Pakistan’s external account position continues to draw support from strong exports and robust inflows of workers’ remittances, although challenges persist as the current account deficit widened during the first two months of FY2026.
According to official data, the current account recorded a deficit of $624 million in July–August FY2026, compared with $430 million in the same period last year. While the deficit has increased, underlying support from goods exports and remittances has helped mitigate the pressure, ensuring that Pakistan’s external financing needs remain within manageable limits.
Goods exports posted a notable improvement, rising by 10.2 percent to $5.3 billion during the two-month period. This increase was largely driven by gains in traditional high-performing sectors. Knitwear exports surged 16.9 percent, garments grew by 10.6 percent, and bedwear registered an impressive 12.0 percent rise. Together, these categories helped offset some of the pressures created by higher import demand.

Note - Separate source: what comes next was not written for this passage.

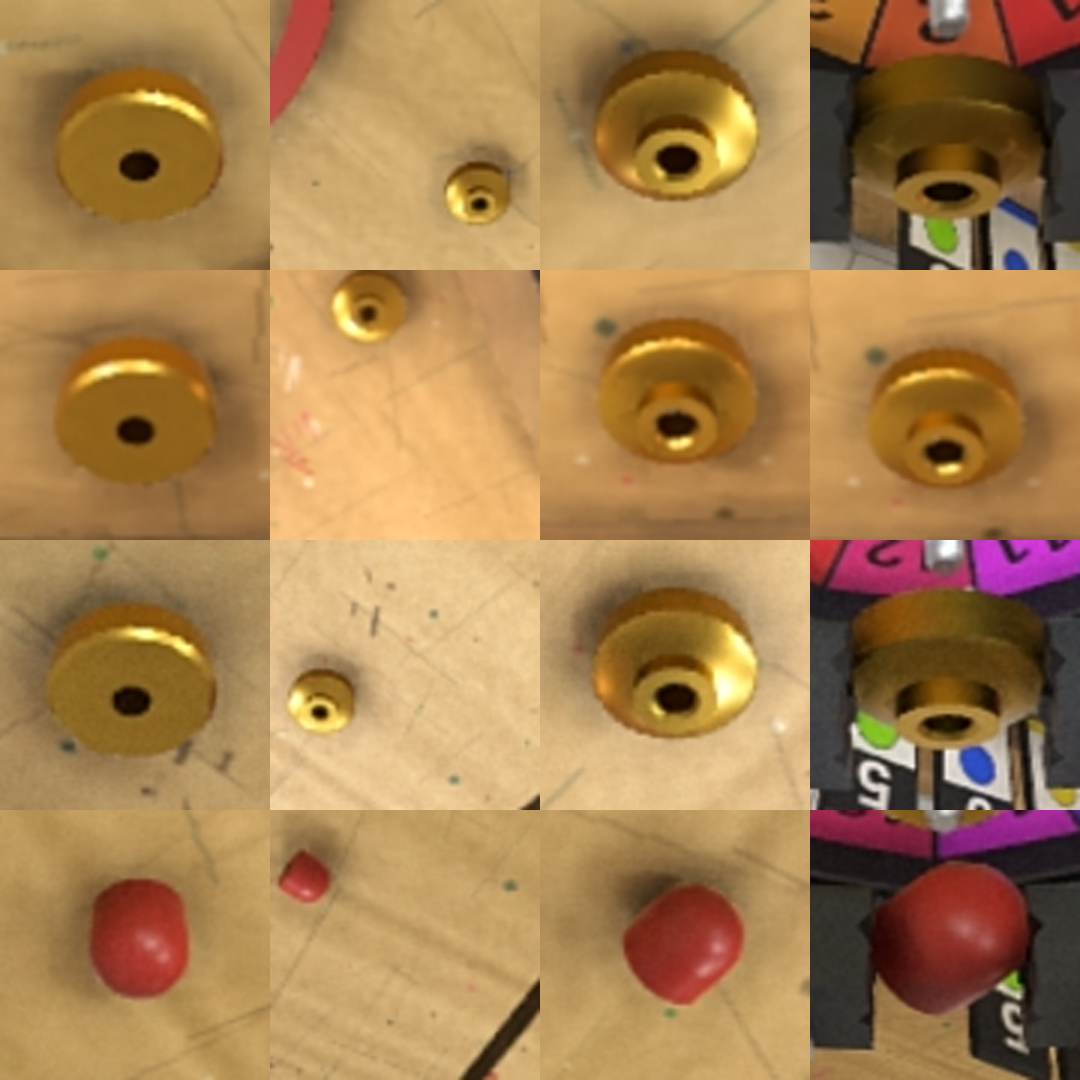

Imports, however, grew by 8.8 percent, reaching $10.4 billion. The largest increases were observed in petroleum products, which rose 17.8 percent, and palm oil, which surged 29.1 percent. On the other hand, petroleum crude imports declined by 6.1 percent, providing some relief to the overall import bill. As a result, the goods trade deficit widened to $5.1 billion compared with $4.8 billion in the same period last year.
Service trade dynamics also contributed to the imbalance. Exports of services grew 11.5 percent to $1.4 billion, driven partly by strong performance in IT and related segments. Service imports, however, increased at a faster pace of 13.4 percent to $2.1 billion, leading to a service trade deficit of $708 million against $604 million a year earlier. Within services, IT exports demonstrated remarkable resilience, growing 18.3 percent to $691.7 million, highlighting the sector’s growing role in Pakistan’s external revenue mix.
Workers’ remittances, a critical lifeline for the economy, rose by 7.0 percent to $6.4 billion. Inflows were particularly strong from Saudi Arabia, which accounted for 24.6 percent of total remittances, and the UAE, with a 20.6 percent share. These inflows helped offset pressures from the goods and services trade deficits, providing critical foreign exchange support.
Foreign direct investment (FDI) flows also added some stability. Net FDI inflows stood at $364.3 million, with China contributing $120 million and Hong Kong $60 million. Sector-wise, the power sector attracted $156.9 million, while financial services received $110.2 million, underlining investor confidence in energy and finance. On the other hand, both private and public foreign portfolio investments (FPI) recorded net outflows of $74.8 million and $11.8 million, respectively, signaling continued volatility in portfolio capital movements.
As of September 19, 2025, Pakistan’s foreign exchange reserves stood at $19.8 billion, including $14.4 billion held by the State Bank of Pakistan. These reserves provide a reasonable buffer against short-term external shocks, though sustaining them will depend on consistent remittance inflows, resilient exports, and careful management of imports.
Analysts suggest that while the widening current account deficit is a concern, the growth in exports and remittances reflects underlying strengths in the external sector. However, rising import costs, particularly in petroleum and food items, could continue to strain the balance unless managed through prudent policies and diversification strategies.
Overall, Pakistan’s external account remains under pressure but is being cushioned by steady remittances and export growth, with the IT sector emerging as a bright spot. The months ahead will be critical in determining whether these inflows are sufficient to balance the growing demand for imports and external obligations.